JACKSONVILLE, Fla. – Gov. Ron DeSantis had a scheduled COVID-19 news conference Tuesday morning at the Florida Department of Health – Duval County in Jacksonville, but it was a well-known activist who showed up at the news conference ahead of the governor who stole the show.
“It’s time for him to address the people. Go and get him,” the man, identified as Ben Frazier, tells an apparent aide to the governor after he was approached and asked to leave.
“We’re trying to hold our elected officials accountable,” the man added, asking where the governor has been amid the surge in coronavirus cases fueled by the spread of the omicron variant.
The employee continued to repeatedly ask Frazier to leave, to which he replied, “You’re trying to stop the people from gathering on public property.”
Finally fed up, Frazier, who is also the Jacksonville Northside Coalition president, told the employee, “Go and get the governor. I’m through talking to you.”
The employee tried once more to get Frazier to leave the building ahead of the governor, who was running late to the scheduled 10:15 a.m. press conference.
“Make me leave, make me leave. I’m disobeying. I’m not leaving … End of conversation. We’re not leaving,” Frazier said.
WATCH: Man refuses to leave Department of Health building in Jacksonville ahead of governor’s press conference, saying “We are citizens. We come in peace.”
A short time later, a man who identified himself as the facilities manager entered the room accompanied by a police officer.
“Good morning, is there anyone in here who is not credentialed press?” the facilities manager asked, walking around and checking everyone’s credentials.

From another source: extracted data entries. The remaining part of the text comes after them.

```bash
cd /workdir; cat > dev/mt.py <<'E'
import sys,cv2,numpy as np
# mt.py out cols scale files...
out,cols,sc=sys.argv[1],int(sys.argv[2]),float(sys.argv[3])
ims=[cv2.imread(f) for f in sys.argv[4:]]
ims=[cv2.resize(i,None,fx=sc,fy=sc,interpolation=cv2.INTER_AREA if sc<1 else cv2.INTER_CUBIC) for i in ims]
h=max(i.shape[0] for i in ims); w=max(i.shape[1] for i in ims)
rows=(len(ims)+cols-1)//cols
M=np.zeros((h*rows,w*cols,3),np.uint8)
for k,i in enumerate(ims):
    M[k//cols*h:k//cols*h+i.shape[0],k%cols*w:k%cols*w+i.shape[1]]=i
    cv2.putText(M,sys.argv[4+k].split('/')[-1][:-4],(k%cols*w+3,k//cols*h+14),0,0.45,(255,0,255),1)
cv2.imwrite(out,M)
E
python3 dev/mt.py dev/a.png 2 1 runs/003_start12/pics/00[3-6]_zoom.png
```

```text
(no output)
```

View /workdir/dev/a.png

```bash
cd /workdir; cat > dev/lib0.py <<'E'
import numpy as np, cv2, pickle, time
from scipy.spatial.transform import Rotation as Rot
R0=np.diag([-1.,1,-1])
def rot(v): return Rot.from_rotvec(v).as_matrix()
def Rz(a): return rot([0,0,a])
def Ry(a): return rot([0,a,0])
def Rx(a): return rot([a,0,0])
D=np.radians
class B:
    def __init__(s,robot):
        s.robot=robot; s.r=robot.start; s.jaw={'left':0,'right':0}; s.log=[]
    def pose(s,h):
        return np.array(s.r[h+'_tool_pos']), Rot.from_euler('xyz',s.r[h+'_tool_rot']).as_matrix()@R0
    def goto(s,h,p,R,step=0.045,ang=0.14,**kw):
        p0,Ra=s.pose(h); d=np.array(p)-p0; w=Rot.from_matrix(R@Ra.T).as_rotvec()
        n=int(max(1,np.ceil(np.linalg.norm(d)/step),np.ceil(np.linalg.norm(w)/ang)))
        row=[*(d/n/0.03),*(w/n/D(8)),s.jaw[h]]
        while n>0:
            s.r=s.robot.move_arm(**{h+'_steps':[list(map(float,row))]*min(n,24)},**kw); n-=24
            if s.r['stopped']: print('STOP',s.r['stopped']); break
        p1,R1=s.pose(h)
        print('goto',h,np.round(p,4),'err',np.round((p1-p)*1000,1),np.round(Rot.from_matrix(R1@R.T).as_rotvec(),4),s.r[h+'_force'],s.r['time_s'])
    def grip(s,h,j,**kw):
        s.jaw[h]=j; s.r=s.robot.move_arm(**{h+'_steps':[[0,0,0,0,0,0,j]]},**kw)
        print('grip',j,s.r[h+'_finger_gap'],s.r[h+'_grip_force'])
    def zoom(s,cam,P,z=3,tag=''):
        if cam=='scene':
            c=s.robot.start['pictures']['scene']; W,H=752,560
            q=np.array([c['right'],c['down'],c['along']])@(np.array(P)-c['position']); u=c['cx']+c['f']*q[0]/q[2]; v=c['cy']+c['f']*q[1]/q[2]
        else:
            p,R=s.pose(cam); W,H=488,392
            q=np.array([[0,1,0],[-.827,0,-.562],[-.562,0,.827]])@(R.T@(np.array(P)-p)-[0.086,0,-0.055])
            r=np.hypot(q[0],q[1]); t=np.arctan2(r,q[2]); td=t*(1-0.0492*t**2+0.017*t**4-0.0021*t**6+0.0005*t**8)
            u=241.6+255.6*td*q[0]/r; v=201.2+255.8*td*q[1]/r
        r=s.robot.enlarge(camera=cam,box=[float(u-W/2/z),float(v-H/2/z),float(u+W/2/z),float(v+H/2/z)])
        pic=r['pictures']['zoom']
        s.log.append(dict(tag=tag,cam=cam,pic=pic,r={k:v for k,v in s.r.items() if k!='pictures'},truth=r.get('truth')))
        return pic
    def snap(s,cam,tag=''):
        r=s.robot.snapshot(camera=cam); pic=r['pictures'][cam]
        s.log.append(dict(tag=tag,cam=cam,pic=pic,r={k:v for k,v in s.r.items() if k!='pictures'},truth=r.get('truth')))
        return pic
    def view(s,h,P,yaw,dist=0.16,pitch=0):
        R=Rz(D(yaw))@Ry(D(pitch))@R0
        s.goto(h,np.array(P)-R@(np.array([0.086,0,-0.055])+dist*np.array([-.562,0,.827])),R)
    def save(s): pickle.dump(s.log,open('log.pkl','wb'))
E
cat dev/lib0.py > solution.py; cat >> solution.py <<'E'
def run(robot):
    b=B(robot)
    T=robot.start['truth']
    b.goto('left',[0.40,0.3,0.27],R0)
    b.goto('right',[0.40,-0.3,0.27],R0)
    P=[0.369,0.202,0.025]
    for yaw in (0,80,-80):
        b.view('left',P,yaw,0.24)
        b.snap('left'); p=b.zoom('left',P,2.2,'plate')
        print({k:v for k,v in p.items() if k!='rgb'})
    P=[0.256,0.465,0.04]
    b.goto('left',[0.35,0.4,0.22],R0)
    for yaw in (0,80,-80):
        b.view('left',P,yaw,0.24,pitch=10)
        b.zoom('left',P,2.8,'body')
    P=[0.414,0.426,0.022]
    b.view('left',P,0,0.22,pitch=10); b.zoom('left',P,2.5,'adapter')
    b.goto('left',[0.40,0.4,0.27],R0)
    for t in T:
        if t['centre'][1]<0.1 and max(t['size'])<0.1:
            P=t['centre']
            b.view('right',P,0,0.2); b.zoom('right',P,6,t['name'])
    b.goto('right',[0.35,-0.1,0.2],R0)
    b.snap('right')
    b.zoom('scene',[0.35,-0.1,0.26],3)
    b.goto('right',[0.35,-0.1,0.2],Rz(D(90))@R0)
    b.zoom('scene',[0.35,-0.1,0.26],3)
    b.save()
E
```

When he got to Frazier and the small group of people who were not members of the press, he asked them to leave, saying they were trespassing.
“Oh really? We came here to talk to our governor,” one woman responded.
“This is not the time and place for that,” she was told.
WATCH: Gov. Ron DeSantis speaks in Jacksonville
An aide to the governor gave her business card to Frazier and said she would be happy to arrange something between the group and the governor at a later time, as the press conference was a private event.
“Let me get this straight, you’re having a private press conference with a public official?” Frazier asked, repeatedly stating that they were in a public building on public property.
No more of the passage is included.